Some other hyperspectral cameras have been developed based on thin film filters, but with filters arranged in conventional mosaic patterns similar to those in consumer colour cameras. Such imagers are stuck with a fundamental compromise in which only low spectral and spatial resolutions can be obtained. By changing to the LVF design, we can use photogrammetric methods and image processing to generate a hyperspectral data product with a wider spectral range and vastly improved spectral and spatial resolution. After the development of COSI, a prototype camera using a 2 Mpixel sensor (developed by imec), a second generation product was developed in collaboration with German camera builder Cubert gmbh. COSI became ButterflEYE LS and is available on the market since the end of 2016.


A growing family of LVF based hyperspectral imaging solutions

VITO Remote Sensing has also been leading a Belgian consortium (VITO (prime), imec, Deltatec, AMOS, CMOSIS, under the authority of ESA) to develop a larger (12 MPixel) hyperspectral imager based on the same technology. The goal is to build an image sensor chip which acquires both hyperspectral and broad band panchromatic images that can be used on a wider range of remote sensing platforms, both airborne and spaceborne. A prototype camera will be available mid 2017.

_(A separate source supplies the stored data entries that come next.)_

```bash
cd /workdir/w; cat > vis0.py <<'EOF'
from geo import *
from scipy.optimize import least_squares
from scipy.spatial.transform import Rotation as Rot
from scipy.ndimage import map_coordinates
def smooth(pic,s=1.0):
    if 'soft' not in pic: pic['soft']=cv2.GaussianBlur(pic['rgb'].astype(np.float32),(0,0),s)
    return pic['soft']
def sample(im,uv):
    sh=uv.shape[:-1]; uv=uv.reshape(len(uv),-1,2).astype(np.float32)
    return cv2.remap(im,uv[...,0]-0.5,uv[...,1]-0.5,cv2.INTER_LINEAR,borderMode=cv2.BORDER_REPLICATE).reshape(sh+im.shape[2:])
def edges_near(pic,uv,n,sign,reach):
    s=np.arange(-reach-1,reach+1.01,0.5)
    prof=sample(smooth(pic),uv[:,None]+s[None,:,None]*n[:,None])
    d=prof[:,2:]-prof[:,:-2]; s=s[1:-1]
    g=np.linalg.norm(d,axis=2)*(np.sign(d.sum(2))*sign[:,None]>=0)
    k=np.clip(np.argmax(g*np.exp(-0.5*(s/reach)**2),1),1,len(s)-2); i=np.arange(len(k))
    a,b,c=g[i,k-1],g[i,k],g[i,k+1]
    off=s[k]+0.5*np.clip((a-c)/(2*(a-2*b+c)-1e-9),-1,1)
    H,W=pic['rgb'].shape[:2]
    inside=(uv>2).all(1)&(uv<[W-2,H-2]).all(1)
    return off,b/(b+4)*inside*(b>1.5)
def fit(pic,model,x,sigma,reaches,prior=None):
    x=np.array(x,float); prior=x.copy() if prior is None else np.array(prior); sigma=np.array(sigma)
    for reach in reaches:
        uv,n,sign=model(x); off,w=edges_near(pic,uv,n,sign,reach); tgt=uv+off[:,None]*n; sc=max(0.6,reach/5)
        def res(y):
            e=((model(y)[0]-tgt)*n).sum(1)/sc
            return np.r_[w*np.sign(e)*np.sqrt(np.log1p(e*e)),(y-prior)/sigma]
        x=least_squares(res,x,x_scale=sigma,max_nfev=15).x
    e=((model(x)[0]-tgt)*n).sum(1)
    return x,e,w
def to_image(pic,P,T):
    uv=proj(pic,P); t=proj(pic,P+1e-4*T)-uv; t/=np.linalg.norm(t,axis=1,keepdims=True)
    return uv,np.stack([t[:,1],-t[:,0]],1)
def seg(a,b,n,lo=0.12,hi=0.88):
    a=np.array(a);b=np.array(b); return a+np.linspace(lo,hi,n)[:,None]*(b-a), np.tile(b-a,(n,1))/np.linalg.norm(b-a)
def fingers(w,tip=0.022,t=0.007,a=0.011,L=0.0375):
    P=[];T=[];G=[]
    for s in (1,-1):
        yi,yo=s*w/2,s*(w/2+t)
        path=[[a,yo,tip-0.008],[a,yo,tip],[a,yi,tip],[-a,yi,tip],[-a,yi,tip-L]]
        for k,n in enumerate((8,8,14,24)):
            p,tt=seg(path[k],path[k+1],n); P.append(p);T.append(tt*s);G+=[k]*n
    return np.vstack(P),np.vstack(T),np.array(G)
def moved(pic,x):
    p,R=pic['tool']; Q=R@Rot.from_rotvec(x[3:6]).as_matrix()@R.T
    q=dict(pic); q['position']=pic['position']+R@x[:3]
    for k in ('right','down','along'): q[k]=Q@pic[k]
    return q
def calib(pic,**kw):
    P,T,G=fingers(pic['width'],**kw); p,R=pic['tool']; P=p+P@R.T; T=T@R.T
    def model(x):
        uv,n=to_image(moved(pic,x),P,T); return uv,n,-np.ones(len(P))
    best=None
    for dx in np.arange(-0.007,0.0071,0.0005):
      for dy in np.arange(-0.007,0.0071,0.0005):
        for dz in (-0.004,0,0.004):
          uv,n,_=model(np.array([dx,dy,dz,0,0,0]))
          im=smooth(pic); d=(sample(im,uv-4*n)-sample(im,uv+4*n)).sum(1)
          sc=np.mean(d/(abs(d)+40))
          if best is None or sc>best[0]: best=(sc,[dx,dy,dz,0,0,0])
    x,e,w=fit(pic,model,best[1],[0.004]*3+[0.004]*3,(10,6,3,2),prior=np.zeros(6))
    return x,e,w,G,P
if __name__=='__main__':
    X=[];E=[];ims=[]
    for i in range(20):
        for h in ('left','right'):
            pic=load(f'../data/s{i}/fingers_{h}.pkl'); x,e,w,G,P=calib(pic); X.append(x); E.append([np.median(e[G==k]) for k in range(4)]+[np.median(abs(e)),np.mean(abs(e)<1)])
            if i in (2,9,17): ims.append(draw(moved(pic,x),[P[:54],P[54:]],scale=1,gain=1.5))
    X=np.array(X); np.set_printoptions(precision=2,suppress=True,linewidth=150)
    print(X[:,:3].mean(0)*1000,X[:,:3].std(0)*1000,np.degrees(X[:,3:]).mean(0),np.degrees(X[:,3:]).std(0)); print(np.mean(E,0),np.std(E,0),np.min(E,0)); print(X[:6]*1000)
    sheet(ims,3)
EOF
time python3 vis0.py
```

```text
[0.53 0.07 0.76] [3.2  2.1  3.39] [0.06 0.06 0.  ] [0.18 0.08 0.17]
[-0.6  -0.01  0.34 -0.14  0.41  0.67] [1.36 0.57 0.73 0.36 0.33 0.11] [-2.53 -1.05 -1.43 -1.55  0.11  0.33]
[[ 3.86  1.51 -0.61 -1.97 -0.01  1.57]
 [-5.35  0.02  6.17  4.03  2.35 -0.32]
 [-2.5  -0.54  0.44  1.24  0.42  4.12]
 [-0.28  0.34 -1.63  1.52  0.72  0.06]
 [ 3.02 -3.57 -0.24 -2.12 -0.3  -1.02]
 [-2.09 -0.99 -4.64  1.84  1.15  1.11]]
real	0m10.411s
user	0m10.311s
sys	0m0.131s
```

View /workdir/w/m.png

An important milestone for thin film based hyperspectral systems is the in-orbit demonstration of the HyperScout instrument on board of a cubesat which will be launched mid 2017. This system is developed by Cosine in collaboration with VITO, S&T and TUDelft.  To overcome limited downlink capacity (a very pressing limitation for hyperspectral imagers on small platforms) the system contains a powerful on-board processing module which converts the raw data into derived map products. Only these need to be transmitted to earth,  which makes the system vastly more efficient.